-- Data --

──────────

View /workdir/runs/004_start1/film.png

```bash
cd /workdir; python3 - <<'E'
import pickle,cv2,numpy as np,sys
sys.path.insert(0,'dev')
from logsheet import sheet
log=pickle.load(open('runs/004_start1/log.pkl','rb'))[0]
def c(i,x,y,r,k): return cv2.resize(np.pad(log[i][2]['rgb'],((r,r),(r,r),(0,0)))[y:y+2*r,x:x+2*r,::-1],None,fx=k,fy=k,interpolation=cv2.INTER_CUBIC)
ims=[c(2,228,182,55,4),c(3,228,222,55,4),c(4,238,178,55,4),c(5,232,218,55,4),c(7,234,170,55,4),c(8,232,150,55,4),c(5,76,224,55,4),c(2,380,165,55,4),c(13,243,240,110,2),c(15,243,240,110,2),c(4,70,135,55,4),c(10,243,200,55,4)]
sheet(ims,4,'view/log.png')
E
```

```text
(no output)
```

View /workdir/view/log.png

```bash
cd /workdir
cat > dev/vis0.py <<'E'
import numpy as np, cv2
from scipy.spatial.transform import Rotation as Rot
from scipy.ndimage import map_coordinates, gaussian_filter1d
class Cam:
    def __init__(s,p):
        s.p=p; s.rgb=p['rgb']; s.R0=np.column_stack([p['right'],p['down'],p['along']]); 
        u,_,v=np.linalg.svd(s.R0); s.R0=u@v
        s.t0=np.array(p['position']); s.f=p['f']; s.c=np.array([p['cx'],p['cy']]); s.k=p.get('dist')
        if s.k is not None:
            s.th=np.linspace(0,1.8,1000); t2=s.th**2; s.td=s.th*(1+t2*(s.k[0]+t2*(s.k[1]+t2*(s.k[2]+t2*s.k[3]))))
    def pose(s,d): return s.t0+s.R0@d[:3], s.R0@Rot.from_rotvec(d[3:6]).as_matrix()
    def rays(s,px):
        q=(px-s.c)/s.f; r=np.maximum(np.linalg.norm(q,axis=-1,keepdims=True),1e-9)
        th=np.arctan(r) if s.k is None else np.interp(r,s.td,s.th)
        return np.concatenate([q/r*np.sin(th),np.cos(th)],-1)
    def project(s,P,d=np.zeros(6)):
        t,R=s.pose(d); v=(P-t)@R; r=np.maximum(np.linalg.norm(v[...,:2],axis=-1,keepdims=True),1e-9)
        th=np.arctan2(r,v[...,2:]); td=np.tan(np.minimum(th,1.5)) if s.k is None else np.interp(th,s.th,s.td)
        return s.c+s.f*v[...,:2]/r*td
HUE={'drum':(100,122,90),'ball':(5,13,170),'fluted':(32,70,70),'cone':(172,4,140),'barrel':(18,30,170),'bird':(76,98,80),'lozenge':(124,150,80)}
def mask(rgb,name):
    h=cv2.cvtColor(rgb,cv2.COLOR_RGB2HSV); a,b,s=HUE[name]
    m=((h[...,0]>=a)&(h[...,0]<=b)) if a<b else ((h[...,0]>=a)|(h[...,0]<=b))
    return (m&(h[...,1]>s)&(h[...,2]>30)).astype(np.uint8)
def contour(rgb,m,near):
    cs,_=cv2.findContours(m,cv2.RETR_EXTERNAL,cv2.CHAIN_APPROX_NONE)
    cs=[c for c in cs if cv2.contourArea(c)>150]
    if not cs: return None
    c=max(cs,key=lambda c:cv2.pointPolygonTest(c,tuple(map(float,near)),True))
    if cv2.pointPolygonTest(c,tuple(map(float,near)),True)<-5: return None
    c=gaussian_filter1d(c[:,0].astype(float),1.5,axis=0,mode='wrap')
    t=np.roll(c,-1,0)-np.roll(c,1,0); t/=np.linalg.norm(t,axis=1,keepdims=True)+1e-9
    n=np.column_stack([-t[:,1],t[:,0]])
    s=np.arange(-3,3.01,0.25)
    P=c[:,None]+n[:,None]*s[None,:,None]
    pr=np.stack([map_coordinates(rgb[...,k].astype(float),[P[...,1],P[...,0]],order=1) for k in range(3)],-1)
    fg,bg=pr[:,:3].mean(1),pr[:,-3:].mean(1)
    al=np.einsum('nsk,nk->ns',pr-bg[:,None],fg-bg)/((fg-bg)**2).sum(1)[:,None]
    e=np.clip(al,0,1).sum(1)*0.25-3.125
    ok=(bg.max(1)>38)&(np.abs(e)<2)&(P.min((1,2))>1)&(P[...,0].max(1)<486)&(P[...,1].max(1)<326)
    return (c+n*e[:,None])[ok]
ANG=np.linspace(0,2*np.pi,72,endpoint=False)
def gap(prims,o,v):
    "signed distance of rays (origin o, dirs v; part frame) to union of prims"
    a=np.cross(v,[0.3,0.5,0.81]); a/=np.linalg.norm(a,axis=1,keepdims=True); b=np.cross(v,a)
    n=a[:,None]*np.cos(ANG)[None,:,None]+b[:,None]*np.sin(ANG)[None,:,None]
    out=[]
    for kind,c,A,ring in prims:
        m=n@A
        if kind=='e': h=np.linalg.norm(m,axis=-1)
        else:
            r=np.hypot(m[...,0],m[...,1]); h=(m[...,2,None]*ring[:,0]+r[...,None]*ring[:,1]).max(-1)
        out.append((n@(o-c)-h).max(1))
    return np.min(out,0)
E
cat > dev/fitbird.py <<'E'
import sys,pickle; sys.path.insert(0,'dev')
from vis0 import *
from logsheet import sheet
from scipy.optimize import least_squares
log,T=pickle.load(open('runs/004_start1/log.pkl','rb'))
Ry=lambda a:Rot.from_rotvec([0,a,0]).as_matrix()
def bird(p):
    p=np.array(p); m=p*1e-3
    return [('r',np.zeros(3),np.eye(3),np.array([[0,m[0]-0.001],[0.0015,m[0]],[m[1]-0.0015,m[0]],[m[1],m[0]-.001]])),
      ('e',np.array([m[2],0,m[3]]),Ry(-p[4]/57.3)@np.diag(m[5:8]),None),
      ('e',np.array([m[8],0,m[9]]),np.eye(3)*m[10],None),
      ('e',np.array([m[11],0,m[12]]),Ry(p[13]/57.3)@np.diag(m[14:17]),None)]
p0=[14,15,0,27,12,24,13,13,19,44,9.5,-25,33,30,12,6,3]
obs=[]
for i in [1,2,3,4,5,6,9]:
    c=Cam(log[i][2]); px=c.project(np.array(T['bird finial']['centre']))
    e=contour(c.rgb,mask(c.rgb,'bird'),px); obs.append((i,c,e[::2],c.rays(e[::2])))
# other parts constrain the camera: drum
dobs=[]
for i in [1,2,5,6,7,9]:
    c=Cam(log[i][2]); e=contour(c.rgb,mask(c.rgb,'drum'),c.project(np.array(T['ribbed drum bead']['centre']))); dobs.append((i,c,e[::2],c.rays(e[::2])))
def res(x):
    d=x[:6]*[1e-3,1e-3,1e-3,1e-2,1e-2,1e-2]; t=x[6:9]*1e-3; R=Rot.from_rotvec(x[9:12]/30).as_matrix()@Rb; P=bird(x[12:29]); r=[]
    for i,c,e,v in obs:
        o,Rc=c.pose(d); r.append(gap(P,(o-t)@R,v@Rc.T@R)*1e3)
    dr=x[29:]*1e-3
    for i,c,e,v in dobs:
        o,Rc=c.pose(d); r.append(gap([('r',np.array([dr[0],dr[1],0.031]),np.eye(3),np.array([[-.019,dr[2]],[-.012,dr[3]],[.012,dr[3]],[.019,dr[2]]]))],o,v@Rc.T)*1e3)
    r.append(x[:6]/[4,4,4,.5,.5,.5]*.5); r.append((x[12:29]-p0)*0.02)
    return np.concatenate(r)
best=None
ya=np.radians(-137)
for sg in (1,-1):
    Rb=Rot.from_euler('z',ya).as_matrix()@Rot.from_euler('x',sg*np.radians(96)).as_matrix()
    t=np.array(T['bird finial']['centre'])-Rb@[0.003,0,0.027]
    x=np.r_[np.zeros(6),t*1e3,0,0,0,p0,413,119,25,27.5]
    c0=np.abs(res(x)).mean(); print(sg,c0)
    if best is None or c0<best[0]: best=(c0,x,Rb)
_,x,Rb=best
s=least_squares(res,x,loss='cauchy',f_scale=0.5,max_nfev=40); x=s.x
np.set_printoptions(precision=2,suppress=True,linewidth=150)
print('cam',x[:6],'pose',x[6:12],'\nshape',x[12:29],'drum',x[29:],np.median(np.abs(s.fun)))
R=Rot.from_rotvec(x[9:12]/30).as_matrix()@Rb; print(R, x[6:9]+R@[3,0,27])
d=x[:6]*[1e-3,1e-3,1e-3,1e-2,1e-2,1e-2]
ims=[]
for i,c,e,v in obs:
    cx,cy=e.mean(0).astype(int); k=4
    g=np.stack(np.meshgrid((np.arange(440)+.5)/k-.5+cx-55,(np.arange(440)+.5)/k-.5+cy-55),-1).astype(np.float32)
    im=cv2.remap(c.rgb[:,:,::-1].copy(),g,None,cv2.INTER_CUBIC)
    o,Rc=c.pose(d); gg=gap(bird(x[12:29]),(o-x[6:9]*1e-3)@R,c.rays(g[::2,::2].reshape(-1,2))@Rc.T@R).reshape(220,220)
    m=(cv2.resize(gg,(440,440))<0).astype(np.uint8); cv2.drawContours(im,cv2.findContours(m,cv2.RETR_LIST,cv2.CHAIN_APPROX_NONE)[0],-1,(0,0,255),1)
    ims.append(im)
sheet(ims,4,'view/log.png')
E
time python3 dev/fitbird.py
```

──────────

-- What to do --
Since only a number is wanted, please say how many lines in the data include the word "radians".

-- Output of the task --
2